Chaplin nimmt sich derweil lieber einen anderen Raum vor, wo er mit dem Hausmädchen (Purviance) zusammentrifft, das er vorher nur mal kurz gesehen hatte. Sie schimpft ihn wegen seiner dilettantischen Arbeitsweise aus, aber dann setzen sich beide zusammen aufs Bett und erzählen sich gegenseitig ihre Lebensgeschichte. Sie fühlen sich seelenverwandt, denn beide werden von ihren Arbeitgebern schikaniert. Inzwischen kommt der Liebhaber der Hausfrau zu Besuch. Da ihr Ehemann noch da ist, tut sie so, als würde er zu der Tapezierertruppe gehören. Der Gatte ist aber ziemlich mißtrauisch. Der Liebhaber tritt den Rückzug an und gerät dabei mit Chaplin aneinander. Der Hausherr hat inzwischen erkannt, daß er gehörnt ist, holt seinen Revolver aus der Schublade und knallt im ganzen Haus herum. Zudem ist der Tapezierer nun endlich vom Kleister befreit und sucht nach Chaplin, um ihm eine Abreibung zu verpassen. Dabei landet er aber in einer vollgelaufenen Badewanne. Irgendwie endet alles in Chaos und Zerstörung. Chaplin steckt nochmal seinen Kopf aus den im Treppenhaus angehäuften Trümmern, zieht ihn aber schnell wieder ein, weil noch Mauerwerk herabfällt.

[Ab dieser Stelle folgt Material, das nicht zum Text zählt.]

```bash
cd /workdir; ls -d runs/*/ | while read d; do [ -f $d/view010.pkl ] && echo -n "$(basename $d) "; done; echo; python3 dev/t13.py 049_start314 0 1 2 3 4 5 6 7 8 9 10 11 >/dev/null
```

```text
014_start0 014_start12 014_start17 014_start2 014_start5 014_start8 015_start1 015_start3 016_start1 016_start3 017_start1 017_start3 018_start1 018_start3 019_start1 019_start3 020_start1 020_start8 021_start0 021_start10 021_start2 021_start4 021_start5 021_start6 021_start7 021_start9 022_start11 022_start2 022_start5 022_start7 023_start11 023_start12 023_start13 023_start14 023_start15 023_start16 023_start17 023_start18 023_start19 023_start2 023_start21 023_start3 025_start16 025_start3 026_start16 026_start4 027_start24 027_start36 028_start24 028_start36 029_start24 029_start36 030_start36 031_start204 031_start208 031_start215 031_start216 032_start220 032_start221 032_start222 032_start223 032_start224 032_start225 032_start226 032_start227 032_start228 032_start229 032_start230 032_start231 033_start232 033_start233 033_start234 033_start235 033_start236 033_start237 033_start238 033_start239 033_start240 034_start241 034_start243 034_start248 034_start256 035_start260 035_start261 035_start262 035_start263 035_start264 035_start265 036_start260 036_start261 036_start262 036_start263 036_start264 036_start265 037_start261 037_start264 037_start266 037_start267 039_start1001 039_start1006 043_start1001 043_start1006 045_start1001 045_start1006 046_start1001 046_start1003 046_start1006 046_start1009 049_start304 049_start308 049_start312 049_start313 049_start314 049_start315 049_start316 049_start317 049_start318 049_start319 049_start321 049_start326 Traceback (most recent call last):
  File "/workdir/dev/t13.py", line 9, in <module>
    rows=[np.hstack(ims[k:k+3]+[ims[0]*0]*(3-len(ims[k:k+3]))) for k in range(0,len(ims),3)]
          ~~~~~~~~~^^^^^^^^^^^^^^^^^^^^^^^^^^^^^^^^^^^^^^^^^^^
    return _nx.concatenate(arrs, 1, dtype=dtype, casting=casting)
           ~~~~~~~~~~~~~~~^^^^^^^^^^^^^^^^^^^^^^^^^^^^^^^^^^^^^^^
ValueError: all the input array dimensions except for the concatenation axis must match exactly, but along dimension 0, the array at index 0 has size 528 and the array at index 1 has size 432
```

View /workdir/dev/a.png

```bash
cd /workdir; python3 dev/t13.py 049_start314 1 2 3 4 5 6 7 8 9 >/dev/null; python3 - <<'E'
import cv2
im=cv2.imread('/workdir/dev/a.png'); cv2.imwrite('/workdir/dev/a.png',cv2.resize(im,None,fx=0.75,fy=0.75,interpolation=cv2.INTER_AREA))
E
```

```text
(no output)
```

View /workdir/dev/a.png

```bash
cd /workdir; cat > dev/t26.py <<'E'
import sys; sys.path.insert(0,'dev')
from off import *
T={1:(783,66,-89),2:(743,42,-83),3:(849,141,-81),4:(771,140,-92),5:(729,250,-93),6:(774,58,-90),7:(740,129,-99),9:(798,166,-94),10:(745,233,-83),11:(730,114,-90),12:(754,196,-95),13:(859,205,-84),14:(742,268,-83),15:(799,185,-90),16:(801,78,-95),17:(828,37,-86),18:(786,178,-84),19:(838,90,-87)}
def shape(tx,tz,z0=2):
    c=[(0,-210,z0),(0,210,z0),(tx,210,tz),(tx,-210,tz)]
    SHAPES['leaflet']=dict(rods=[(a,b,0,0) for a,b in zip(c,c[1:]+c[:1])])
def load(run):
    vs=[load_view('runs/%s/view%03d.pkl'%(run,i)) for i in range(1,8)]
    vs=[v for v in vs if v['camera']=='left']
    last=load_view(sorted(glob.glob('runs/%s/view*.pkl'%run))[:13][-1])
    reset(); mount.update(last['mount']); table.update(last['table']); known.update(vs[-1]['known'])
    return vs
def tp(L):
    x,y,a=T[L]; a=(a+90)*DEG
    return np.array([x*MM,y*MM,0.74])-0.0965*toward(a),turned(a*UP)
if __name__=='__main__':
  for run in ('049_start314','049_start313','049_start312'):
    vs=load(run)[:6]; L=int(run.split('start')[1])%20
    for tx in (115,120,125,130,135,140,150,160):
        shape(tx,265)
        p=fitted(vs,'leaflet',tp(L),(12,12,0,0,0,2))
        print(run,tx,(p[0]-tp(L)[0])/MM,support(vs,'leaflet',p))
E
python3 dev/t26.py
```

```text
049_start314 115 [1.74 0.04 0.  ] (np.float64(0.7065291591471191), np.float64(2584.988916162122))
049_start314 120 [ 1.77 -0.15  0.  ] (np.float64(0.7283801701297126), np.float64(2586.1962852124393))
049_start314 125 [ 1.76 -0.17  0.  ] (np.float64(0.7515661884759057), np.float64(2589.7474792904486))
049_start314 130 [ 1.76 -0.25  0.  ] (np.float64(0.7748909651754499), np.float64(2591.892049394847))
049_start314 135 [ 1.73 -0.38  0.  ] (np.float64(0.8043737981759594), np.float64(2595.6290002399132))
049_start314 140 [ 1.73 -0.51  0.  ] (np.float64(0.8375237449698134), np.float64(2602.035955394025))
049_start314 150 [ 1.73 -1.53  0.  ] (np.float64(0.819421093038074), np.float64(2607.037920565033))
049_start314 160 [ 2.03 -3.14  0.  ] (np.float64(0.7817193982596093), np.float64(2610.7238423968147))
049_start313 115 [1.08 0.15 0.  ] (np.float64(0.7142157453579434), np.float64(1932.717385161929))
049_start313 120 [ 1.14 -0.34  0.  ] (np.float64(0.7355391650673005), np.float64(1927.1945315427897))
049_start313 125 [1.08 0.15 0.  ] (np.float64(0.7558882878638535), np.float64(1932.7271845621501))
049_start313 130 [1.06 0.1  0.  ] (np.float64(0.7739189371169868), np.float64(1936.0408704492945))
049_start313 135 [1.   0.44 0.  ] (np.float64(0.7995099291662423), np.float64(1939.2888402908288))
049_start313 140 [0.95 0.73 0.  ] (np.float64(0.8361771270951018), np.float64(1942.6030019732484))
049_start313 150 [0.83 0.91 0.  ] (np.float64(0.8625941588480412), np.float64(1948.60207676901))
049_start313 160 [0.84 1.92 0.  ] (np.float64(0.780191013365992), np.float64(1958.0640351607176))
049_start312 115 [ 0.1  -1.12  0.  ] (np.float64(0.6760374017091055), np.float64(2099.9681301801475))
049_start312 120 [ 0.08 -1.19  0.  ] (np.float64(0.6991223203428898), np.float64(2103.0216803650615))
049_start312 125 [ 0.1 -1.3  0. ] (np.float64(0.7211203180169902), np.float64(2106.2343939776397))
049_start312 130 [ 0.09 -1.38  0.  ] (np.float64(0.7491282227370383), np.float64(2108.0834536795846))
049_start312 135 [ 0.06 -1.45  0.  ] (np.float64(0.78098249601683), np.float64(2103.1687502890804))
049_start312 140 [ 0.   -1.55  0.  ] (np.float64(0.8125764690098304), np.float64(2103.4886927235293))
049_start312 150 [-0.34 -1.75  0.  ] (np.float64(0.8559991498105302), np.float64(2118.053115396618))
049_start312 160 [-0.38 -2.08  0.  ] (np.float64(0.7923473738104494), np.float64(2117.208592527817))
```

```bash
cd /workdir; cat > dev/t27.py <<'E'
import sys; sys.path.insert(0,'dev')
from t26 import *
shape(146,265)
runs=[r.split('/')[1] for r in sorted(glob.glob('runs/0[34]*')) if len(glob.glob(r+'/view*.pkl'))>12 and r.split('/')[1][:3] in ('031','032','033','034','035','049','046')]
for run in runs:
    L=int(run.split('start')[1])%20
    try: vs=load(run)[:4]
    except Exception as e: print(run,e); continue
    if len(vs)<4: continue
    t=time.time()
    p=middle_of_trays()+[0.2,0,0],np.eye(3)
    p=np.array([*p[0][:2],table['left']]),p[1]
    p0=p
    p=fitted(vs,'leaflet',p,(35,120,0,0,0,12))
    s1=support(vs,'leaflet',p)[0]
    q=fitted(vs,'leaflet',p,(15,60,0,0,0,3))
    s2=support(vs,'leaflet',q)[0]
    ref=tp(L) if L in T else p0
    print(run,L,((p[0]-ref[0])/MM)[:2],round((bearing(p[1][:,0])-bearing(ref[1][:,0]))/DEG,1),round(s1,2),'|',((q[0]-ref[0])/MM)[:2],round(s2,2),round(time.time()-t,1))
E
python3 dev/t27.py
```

Es ist selbstverständlich nicht die Handlung, die mich anspricht, sondern viele kleine Details, wenn die auch oft typisch Slapstick sind, wie das Chaplin bei Mack Sennett gelernt hat. Und es gibt immer wieder Szenen, wo die Figuren nicht mehr Knallchargen sind, sondern ganz menschlich werden. Mich hat bei diesem Film besonders das Zusammensein von Chaplin und Purviance berührt. Da gibt es Blicke und Bewegungen, die mehr zu sein scheinen als geschauspielert, wobei man sich da natürlich nicht sicher sein kann. Jedenfalls endet da plötzlich der Slapstick, und es beginnt eine Art Melodram, was man bei einer solchen Klamotte, noch dazu einer so frühen, nicht vermuten würde.